4.1 Generating inputs¶
Since time_functions
from the algoesup
library requires code to generate
inputs, we shall write that first.
It is often useful to measure the run-times of a solution when it is doing the
most work; this is called the worst-case. We want to generate inputs
that will take our solution the most time to complete, and this happens when
the two numbers that sum to target
are the last two.
def worst(size):
"""Given a size, generate a worst-case problem instance for two sum."""
nums = [0] * (size - 2) + [1, 1]
target = 2
return (nums, target)
4.2 Run-times for each solution¶
We now compare worst-case runtimes for both solutions. The input has an initial size of 100, and is doubled 4 times; the run times are measured for the initial size, then each time it is doubled.
solutions = [two_sum_bf, two_sum_map]
time_functions(solutions, worst, start=100, double=4, chart=True)

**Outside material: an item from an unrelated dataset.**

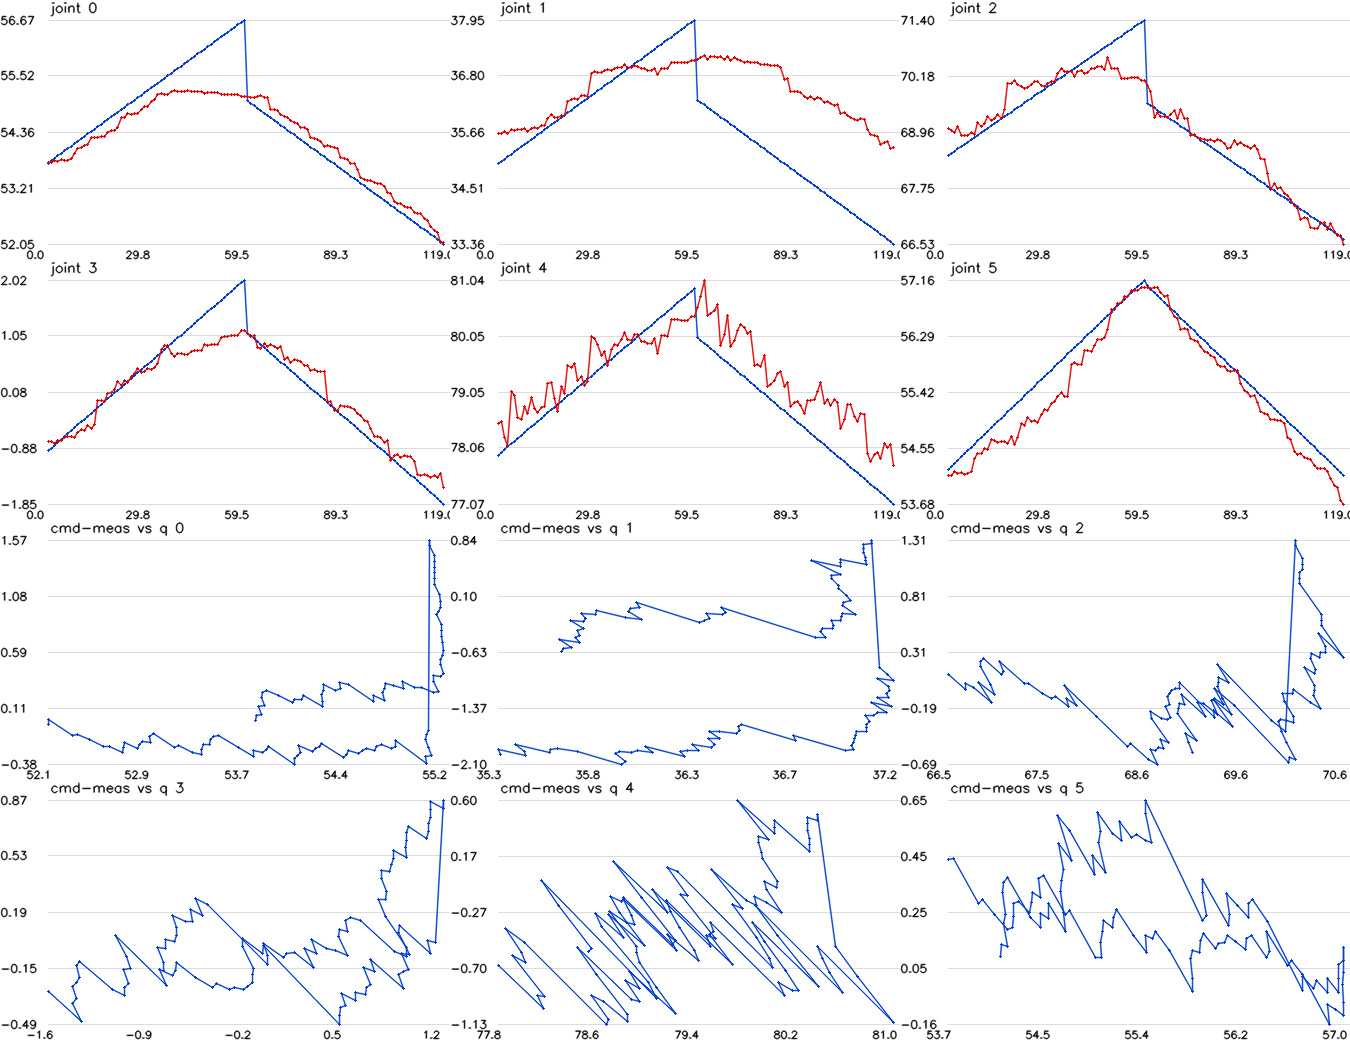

Inputs generated by worst Input size two_sum_bf two_sum_map 100 454.4 5.7 µs 200 1906.9 11.1 µs 400 7516.0 22.5 µs 800 30797.2 45.9 µs 1600 125003.9 93.3 µs
The numbers printed before the chart represent the run-times of our solutions in microseconds (µs) for increasing input sizes.
On the chart, the data points for two_sum_bf
almost instantly eclipse that of
two_sum_map
. It looks as if the run-times for two_sum_map
are not growing
at all, but we know by looking at numbers above that this is not the case.
Let us see if we can modify the inputs of time_functions
for a better visual
representation.
solutions = [two_sum_bf, two_sum_map]
time_functions(solutions, worst, start=1, double=4, text=False, chart=True)
We changed the initial input size to 1, and the trend of the run-times is a little clearer now. The Brute force algorithm's run-time's still accelerate off into the stratosphere, but we can see the separation and trend of the Mapping algorithm a little better.
5 Conclusion¶
We started this essay with the definition of the Two Sum problem. Next, we outlined two algorithms: brute force, and mapping . After that, we implemented and tested our solutions using Python, and in the penultimate section we used empirical testing and discussed the results. Now we must decide which of our algorithms is best.
The Brute force algorithm is not very efficient when it comes to run-times. When the size of the input increases the run-times increase by a large amount. The one redeeming aspect of this algorithm is the efficient memory usage which is achieved by not using any additional data structures like dictionaries.
In contrast, the Mapping algorithm is reasonably efficient in terms of run times, but this is achieved by using extra memory in the form of the dictionary. In the final analysis, the slow run-times of the brute force algorithm cannot be ignored. The small trade of memory for faster run-times is worth it in this instance. We therefore conclude the mapping algorithm is best.